Une jeune femme qui s'entraîne au tir à la carabine, entièrement nue au milieu de la forêt, et une lettre signée d'une militante extrémiste qui s'est immolée par le feu il y a une dizaine d'années... Tels sont les points de départ d'une dérive qui va entraîner une famille « normale » de Californie, les Markham, dans une spirale cauchemardesque.
Peu à peu, la vie se transforme en une illusion angoissante et fait ressembler le quotidien à un de ces films d'horreur dont le jeune Eddie, leur fils, est si friand. Les événements irréels ressurgis du passé, qui se succèdent à un rythme toujours plus rapide, sont-ils seulement le fruit d'une confusion des sens, ou faut-il pour en trouver la clef chercher une signification et un message dans ces productions cinématographiques à la fois californiennes et gothiques où les cimetières de voitures font office de cathédrales ?
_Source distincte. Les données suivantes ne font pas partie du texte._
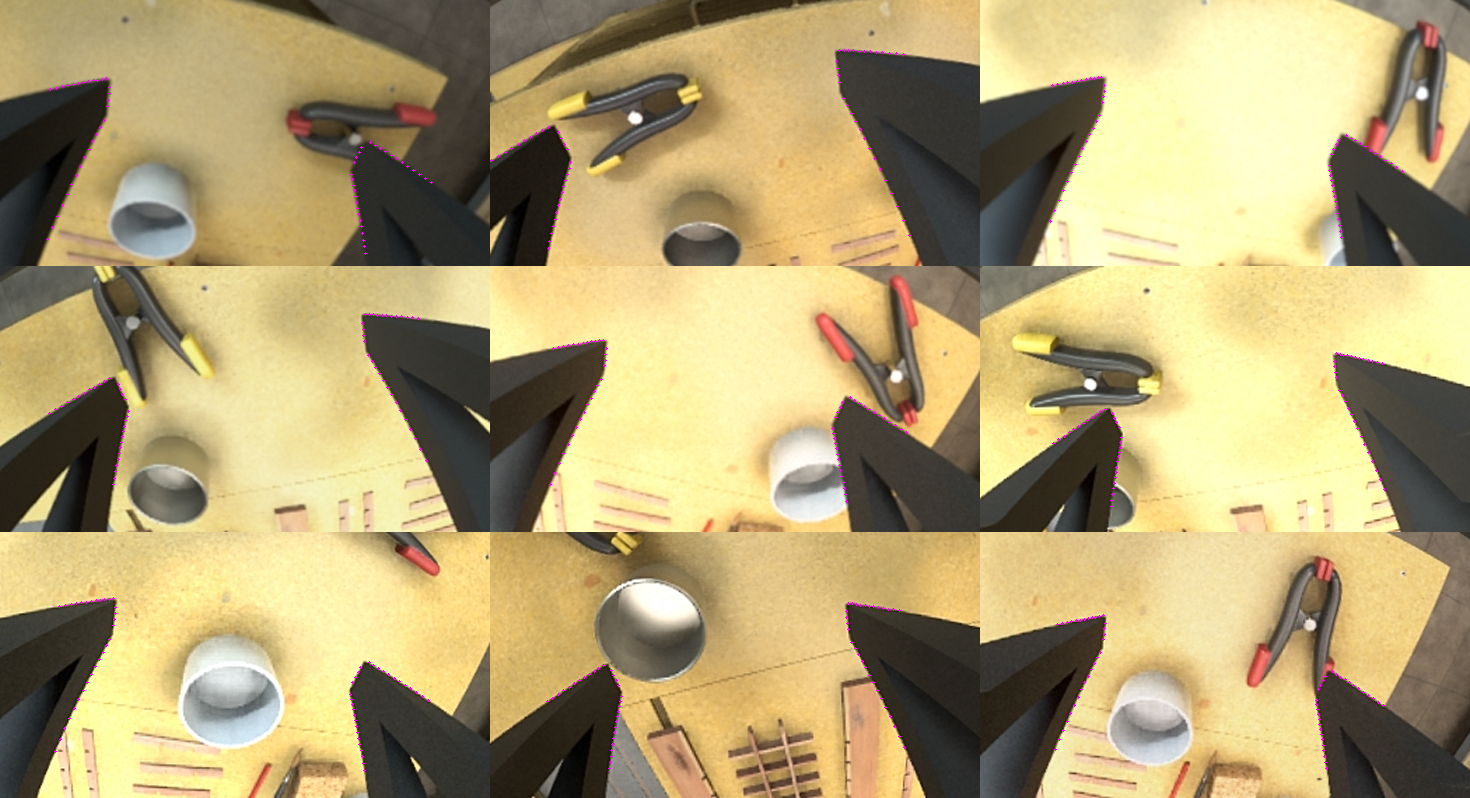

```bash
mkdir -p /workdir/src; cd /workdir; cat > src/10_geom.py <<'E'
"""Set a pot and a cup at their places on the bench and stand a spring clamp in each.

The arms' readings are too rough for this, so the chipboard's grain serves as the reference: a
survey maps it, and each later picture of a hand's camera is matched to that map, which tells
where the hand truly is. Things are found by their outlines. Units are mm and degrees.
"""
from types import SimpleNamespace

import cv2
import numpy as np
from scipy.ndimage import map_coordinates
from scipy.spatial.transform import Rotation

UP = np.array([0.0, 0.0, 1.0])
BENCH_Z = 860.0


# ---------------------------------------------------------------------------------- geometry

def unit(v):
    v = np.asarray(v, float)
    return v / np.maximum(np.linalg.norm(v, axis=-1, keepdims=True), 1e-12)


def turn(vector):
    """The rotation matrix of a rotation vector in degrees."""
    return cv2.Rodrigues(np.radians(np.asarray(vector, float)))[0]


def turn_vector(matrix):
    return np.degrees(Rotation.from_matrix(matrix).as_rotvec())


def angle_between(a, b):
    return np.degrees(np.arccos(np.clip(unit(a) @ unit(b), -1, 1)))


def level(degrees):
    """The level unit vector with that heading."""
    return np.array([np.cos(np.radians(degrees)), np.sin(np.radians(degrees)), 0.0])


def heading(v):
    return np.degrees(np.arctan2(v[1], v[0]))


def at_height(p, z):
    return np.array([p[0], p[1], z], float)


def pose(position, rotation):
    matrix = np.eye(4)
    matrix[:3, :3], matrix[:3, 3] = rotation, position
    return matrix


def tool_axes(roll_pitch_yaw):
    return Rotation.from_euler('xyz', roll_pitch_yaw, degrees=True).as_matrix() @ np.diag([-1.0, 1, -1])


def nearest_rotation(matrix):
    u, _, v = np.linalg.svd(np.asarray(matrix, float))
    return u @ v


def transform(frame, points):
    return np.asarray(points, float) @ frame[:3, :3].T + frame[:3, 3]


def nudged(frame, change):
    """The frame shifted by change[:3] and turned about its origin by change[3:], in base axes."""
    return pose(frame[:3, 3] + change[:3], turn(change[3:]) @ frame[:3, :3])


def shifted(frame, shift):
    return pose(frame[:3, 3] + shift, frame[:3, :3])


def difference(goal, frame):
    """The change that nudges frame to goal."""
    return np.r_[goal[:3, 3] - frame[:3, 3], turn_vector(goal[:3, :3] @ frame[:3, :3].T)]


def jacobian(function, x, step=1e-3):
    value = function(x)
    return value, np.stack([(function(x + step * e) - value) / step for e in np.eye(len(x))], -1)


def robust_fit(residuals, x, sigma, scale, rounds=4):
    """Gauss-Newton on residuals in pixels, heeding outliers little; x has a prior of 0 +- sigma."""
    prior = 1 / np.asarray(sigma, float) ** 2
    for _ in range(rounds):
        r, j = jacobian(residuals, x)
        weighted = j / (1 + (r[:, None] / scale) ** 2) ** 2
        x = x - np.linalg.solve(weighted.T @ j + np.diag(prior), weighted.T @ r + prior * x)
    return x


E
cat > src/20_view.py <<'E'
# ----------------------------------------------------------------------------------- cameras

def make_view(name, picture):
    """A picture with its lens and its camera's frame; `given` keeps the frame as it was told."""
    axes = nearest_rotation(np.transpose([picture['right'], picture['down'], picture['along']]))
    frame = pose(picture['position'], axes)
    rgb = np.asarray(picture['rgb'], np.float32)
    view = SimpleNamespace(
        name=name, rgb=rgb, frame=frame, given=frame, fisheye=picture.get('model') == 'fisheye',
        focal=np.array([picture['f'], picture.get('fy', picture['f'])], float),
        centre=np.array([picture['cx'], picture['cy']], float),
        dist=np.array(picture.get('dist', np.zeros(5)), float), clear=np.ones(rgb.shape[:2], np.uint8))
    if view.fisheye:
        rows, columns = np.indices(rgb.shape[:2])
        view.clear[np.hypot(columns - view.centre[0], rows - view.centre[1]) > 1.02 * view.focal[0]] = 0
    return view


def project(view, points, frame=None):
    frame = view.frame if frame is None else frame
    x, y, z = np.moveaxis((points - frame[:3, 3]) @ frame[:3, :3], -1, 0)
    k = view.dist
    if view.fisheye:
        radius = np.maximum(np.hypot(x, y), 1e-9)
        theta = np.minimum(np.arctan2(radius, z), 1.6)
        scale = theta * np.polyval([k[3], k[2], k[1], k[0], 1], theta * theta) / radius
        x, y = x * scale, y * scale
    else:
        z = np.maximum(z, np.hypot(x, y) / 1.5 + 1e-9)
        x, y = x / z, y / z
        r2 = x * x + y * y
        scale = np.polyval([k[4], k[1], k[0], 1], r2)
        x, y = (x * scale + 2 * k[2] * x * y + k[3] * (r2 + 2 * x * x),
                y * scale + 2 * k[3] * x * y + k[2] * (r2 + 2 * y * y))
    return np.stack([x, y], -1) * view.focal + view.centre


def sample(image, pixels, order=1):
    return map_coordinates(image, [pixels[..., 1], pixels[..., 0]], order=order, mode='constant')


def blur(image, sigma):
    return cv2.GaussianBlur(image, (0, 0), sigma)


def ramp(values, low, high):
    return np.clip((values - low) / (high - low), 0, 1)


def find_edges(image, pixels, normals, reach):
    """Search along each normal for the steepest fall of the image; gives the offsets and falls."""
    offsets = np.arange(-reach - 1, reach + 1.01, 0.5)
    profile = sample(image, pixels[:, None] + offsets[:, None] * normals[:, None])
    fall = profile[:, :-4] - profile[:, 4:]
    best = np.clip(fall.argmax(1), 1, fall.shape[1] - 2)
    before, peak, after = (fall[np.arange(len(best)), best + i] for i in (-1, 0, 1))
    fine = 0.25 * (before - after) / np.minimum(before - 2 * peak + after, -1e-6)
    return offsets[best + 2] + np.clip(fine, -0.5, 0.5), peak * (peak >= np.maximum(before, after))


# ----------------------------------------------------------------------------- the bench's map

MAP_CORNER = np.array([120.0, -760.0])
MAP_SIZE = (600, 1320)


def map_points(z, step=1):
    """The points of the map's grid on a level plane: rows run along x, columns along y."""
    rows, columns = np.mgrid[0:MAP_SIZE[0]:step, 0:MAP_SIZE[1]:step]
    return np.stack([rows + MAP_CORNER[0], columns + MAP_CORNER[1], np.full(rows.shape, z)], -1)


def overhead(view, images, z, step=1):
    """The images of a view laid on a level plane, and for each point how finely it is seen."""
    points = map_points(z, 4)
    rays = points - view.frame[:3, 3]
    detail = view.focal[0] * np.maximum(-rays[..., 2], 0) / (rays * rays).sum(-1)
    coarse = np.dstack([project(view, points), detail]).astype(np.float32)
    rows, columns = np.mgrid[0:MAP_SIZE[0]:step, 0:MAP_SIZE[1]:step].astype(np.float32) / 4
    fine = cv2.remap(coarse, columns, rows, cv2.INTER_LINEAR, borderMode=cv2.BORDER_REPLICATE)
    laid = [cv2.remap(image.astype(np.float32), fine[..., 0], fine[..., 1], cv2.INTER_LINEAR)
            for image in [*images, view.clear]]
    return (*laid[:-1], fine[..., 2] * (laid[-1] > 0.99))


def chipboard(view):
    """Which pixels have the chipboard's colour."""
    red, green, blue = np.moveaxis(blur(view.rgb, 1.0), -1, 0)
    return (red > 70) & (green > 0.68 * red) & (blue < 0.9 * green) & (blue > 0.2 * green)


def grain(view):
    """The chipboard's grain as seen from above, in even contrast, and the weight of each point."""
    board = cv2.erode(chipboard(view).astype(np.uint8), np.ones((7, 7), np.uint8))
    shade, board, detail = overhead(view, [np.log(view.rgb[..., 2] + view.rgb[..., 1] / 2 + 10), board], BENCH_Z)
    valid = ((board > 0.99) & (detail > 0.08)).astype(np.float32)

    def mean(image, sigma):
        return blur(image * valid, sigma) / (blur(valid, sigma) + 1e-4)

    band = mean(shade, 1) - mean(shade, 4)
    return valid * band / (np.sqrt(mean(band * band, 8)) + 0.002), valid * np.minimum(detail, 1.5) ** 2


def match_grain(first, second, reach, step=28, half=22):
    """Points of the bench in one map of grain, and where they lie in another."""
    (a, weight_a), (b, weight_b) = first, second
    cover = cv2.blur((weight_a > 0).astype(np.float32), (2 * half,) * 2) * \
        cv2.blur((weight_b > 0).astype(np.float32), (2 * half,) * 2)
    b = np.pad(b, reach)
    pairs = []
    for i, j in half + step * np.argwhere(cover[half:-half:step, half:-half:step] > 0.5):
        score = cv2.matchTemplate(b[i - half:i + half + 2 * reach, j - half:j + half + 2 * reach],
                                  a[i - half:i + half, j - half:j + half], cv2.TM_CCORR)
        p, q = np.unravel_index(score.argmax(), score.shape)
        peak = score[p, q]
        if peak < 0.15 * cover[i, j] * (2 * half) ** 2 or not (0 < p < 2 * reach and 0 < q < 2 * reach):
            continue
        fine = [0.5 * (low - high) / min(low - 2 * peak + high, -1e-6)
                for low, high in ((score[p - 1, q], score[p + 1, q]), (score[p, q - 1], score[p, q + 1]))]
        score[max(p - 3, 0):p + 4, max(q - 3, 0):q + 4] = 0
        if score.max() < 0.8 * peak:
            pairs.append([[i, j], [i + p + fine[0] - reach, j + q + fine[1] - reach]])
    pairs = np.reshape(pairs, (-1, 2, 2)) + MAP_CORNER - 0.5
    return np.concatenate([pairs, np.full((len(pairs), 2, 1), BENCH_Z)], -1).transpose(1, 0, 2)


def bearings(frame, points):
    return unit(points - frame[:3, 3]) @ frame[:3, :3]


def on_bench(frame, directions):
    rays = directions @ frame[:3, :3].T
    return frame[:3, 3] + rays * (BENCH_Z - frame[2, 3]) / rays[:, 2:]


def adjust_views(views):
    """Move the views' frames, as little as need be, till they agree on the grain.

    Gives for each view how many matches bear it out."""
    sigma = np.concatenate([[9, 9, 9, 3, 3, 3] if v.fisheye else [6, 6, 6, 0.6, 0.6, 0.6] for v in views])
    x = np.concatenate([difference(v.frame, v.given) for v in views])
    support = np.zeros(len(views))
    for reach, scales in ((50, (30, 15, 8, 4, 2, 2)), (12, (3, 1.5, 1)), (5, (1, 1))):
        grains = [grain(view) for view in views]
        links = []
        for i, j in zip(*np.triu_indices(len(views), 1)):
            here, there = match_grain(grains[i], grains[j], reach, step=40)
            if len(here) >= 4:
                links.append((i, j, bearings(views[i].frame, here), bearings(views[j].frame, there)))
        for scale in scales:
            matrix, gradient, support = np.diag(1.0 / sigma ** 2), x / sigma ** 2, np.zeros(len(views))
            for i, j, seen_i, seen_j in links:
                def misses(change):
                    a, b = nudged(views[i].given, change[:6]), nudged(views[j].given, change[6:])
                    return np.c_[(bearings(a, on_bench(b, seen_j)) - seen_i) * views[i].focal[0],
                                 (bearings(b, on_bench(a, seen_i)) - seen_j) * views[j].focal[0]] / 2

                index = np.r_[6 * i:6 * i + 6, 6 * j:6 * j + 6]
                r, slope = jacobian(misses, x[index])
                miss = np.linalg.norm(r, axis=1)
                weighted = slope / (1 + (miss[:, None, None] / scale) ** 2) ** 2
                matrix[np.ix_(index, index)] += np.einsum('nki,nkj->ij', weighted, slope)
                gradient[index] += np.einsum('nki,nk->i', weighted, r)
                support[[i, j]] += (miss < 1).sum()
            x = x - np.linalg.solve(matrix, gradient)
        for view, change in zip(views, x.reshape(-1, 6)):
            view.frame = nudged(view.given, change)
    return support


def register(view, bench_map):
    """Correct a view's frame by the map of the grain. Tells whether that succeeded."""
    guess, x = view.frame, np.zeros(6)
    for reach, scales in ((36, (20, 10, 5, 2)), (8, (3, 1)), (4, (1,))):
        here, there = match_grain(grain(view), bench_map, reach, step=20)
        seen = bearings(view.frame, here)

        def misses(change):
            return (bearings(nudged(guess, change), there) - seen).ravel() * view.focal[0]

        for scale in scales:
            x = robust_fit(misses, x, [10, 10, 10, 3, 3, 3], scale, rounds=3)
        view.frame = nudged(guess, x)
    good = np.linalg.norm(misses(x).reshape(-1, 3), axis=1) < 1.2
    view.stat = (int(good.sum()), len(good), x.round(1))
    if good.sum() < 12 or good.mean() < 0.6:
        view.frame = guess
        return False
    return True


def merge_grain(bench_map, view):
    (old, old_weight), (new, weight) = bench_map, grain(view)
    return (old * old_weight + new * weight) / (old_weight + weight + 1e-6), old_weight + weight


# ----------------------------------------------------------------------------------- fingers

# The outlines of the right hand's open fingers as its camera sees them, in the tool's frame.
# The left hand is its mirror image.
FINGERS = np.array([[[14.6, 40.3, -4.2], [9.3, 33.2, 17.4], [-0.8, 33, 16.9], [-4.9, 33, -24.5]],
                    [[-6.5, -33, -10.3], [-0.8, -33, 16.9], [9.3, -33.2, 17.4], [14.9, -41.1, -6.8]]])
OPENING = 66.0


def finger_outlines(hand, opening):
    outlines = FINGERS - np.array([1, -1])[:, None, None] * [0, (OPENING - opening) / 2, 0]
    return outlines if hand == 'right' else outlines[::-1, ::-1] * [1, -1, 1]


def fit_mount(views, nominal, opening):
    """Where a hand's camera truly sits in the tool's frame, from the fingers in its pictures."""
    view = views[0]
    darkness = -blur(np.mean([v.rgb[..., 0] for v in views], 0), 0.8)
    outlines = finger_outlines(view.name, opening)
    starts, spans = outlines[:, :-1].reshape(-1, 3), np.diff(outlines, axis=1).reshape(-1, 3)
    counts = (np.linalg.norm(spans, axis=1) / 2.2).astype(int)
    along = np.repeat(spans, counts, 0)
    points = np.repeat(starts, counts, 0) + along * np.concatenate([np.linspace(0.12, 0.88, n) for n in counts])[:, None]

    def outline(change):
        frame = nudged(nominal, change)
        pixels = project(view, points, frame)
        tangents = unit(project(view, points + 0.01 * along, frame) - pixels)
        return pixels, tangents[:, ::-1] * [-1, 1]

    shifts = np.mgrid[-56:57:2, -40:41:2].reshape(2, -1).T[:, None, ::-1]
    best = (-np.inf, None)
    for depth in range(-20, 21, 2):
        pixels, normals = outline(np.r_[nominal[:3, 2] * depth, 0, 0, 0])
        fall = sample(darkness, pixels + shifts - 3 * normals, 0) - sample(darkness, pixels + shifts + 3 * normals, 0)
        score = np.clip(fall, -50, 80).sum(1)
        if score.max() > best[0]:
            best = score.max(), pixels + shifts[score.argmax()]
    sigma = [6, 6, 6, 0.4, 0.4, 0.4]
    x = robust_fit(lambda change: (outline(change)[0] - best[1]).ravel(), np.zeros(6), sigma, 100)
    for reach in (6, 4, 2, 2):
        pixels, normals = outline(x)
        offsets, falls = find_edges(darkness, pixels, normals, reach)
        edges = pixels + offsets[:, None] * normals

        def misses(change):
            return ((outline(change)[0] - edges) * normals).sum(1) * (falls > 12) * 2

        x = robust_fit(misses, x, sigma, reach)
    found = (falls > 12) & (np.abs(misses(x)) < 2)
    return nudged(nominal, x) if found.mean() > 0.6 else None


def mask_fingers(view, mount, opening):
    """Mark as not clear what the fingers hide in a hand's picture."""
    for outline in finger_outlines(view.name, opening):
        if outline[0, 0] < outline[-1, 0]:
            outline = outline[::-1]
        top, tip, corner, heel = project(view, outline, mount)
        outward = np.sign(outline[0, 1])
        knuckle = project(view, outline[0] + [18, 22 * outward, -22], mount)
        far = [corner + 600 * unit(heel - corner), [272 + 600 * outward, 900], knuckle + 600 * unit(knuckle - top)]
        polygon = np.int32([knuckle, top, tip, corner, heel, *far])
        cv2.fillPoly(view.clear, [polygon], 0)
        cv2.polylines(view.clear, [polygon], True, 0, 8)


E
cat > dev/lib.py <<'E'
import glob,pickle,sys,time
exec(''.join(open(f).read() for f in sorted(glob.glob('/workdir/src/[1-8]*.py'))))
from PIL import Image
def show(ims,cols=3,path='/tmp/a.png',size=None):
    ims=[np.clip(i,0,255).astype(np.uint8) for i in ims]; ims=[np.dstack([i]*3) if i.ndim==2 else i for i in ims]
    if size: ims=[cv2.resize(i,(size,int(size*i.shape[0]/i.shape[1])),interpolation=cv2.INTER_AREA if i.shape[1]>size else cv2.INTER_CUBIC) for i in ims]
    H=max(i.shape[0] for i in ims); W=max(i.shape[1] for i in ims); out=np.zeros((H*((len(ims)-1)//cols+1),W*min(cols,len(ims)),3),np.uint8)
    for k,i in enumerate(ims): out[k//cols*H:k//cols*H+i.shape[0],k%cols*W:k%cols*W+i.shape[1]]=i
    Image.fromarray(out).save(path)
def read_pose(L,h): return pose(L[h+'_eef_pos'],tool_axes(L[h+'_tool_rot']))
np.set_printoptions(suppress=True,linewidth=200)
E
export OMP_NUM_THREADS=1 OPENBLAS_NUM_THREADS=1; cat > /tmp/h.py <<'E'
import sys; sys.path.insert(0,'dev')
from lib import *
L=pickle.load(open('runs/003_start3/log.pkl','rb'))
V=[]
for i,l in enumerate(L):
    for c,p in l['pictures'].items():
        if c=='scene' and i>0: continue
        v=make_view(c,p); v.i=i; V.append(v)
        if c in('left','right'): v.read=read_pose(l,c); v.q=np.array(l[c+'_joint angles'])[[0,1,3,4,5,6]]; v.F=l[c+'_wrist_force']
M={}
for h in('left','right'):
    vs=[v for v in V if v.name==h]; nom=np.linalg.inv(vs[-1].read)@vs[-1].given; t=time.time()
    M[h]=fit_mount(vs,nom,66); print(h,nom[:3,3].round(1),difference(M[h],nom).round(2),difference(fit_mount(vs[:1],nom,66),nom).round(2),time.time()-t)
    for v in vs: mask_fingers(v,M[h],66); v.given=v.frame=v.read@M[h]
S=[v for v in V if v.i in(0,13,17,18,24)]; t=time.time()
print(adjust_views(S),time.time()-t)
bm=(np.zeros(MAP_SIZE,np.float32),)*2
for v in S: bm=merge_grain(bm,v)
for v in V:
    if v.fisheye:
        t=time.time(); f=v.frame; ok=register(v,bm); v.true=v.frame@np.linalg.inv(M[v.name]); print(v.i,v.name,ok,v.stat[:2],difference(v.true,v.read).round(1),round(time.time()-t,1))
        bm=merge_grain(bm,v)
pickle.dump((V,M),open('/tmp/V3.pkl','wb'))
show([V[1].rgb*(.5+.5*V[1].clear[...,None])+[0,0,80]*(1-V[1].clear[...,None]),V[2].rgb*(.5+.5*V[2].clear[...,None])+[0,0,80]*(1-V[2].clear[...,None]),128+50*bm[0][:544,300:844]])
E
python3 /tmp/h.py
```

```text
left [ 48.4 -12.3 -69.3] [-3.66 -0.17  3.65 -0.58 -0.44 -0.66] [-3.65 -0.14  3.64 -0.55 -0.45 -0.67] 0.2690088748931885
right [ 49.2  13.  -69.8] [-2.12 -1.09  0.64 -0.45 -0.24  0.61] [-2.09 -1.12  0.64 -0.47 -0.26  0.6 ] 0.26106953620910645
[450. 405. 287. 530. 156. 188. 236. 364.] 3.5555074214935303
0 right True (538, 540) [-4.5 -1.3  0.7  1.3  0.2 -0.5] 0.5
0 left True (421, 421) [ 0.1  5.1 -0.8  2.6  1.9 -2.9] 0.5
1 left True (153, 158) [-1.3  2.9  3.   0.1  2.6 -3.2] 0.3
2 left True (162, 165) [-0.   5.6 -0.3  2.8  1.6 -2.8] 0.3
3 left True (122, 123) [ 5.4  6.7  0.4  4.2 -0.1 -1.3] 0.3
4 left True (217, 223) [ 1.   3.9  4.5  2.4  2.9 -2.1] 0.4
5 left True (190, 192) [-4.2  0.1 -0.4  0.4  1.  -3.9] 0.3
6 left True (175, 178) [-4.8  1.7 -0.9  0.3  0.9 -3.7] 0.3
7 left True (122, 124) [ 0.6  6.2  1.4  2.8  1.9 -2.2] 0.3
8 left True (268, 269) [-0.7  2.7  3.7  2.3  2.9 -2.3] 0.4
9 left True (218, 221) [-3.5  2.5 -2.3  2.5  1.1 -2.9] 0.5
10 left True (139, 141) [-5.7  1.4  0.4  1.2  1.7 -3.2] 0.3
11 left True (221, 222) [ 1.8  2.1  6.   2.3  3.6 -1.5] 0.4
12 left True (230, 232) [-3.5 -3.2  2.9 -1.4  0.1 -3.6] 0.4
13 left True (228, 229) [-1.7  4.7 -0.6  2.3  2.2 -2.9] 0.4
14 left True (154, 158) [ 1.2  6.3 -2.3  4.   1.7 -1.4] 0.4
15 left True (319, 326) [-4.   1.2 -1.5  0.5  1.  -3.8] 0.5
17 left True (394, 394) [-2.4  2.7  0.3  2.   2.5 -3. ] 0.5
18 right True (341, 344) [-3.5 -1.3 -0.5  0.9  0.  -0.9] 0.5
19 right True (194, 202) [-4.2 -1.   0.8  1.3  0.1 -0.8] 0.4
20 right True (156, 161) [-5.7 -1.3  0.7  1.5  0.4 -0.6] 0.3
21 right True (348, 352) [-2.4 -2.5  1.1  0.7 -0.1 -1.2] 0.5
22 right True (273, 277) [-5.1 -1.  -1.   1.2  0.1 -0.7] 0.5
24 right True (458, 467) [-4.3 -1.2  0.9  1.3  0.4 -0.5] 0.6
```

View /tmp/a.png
Mais les cadavres des victimes égorgées sont eux bien réels, ainsi que les signes mystérieux dont s'accompagne chaque crime.
Dans ce récit, Dennis Etchison a adapté le style gothique au roman et au monde moderne tout en nous offrant une allégorie d'une force saisissante sur notre temlps et l'imaginaire qu'il engendre.
Dennis Etchison est également l'auteur du Démon de l'ombre dans la même collection.
Dennis Etchison prend aujourd'hui, dans la littérature de terreur, une place méritée. Jusqu'ici, d'autres auteurs plus axés que lui sur la recherche du choc visuel — Stephen King, Clive Barker — ont occupé le devant de la scène horrifique. Avec Etchison nouvelliste, comme avec Steve Rasnic Tem, nous assistons — impuissants — à une montée des pressentiments devant l'informe entraînant une angoisse qui saisit les personnages et contamine le lecteur. Dans California Gothic, le second roman d'Etchison paru chez Denoël après Le Démon de l'ombre, on pense au premier abord qu'il s'agit d'un roman à grand spectacle, à l'opposé de l'univers de ses nouvelles. En effet, c'est un roman qui joue — un peu comme dans le film Scream — sur des allusions cinématographiques, ne serait-ce que parce que l'un des protagonistes tourne un film d'horreur en se référant à des films qu'il visionne. Mais à l'intérieur de ce qui aurait pu n'être qu'un montage alterné de type film/ réalité et mixage par la folie, autre chose a lieu. Le « studio réalité » (pour emprunter cette image à William Burroughs), se met à produire des effets non prévus.
Dès le départ, dans une sorte de prégénérique — lui aussi renvoyant à mille films d'horreur connus — une tueuse nue abat un forestier trop curieux (et on ne saura jamais ce qu'il y avait derrière cette porte qu'il a voulu ouvrir...). Par la suite, dans une famille où le fils adolescent s'emploie à réaliser des films d'horreur, cette femme, ou une qui lui ressemble et porte son nom (pourtant morte depuis longtemps) réapparaît pour, semble-t-il, reprendre place auprès du père du gamin, dont elle avait partagé la vie dans sa jeunesse.
L'ouvrage est composé — à la manière de Misery — de l'alternance de récits renvoyant à cette histoire impossible, et de scripts d'un film en gestation, que tourne le fils avec un de ses amis. Les éléments du script, comme les décors du film que les adolescents repèrent puis filment, se mêlent aux décors de la « vie réelle » des personnages adultes. Au point que l'on ne sait plus, par exemple, à quoi est due la chute d'un arbre immense devant la maison des parents. De plus dans les deux univers ainsi conjoints, un élément joue un rôle identique : le feu, dont la tueuse semble surgir comme une sorte de salamandre.
Malgré les scènes spectaculaires — on se croirait dans un ouvrage écrit pour être filmé — qui mêle l'aspect gothique du titre à Hollywood (à cause de la Californie), ce qui domine, on le voit à la fin, géniale, c'est, comme le donne à lire le regard de l'adolescent « l'attente d'un signe ».